Later that day Laura came slowly down the stairs from her mother’s room and found Humphrey standing alone in the great hall, gazing up at one of the many family portraits of past Earls. He looked up when he heard her footsteps. ‘How are you, Laura, my dear?’
‘Desolate,’ she replied in a small voice.
‘How is your poor mama?’ he asked as he followed her into the drawing room.
Laura looked at him, her face pale and drawn and her hazel eyes deeply troubled. ‘I don’t think she’ll ever get over this. She’s suffered so much tragedy but this is different. Henry wasn’t only her favourite child. He was the future of Lochlee and all it has stood for, for generations. She was so sure he’d marry and have lots of sons.’ Laura looked down at her clasped hands. ‘Now he’s gone.’
Humphrey watched her struggling with her emotions, not knowing what to say that would bring comfort.

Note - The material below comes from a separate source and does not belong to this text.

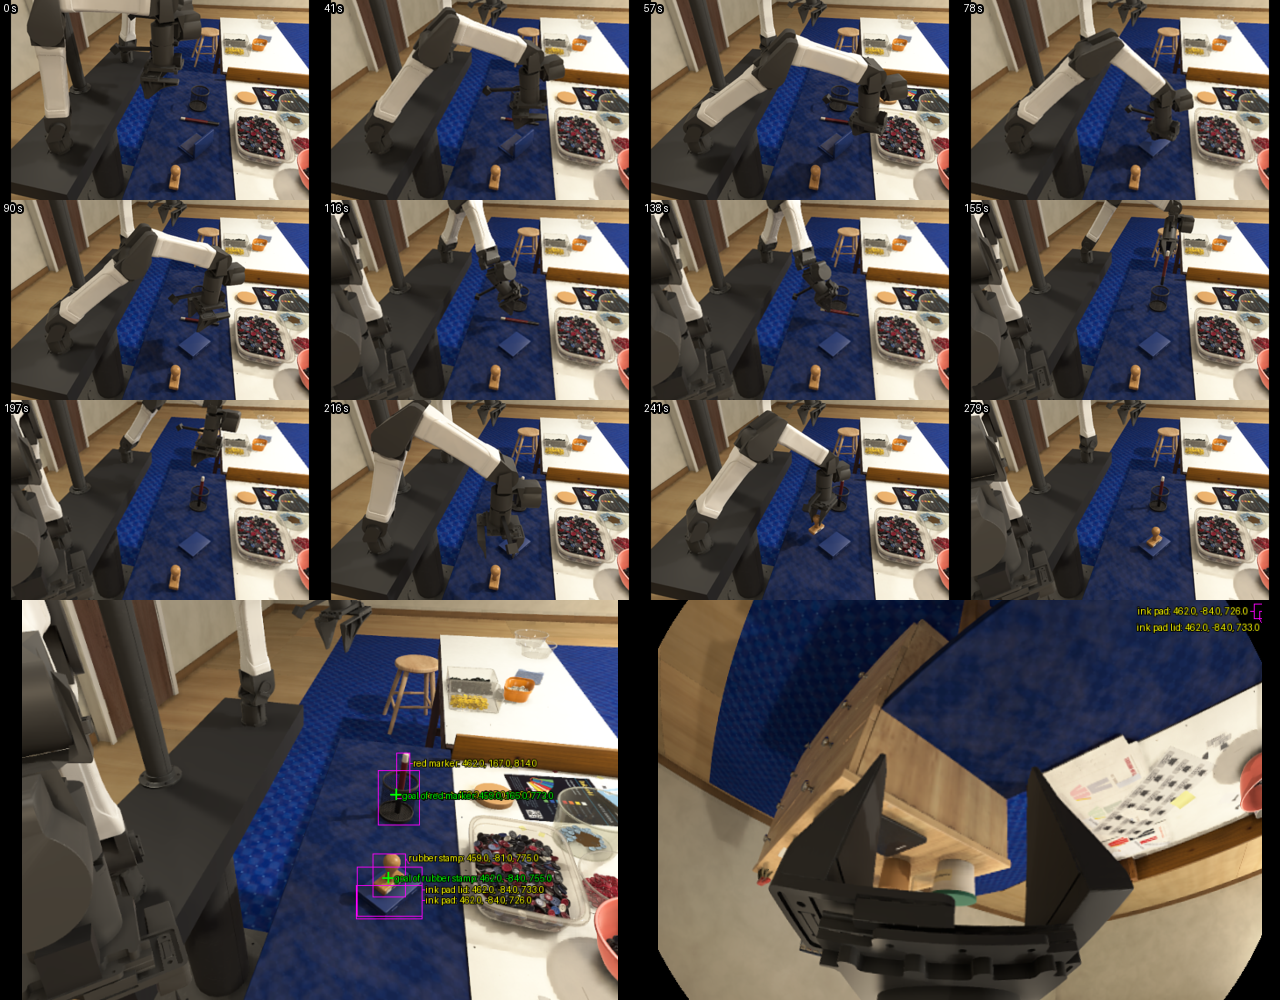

Laura raised her head and looked at him sadly. ‘Before Henry left he told me his plans when he returned were to make money by having paying guests stay here, like a sort of private hotel, so he could earn enough to buy back some of our land – at least enough to enable the guests to go shooting and fishing. Mama would have been strongly opposed to the idea, of course, but Henry was determined.’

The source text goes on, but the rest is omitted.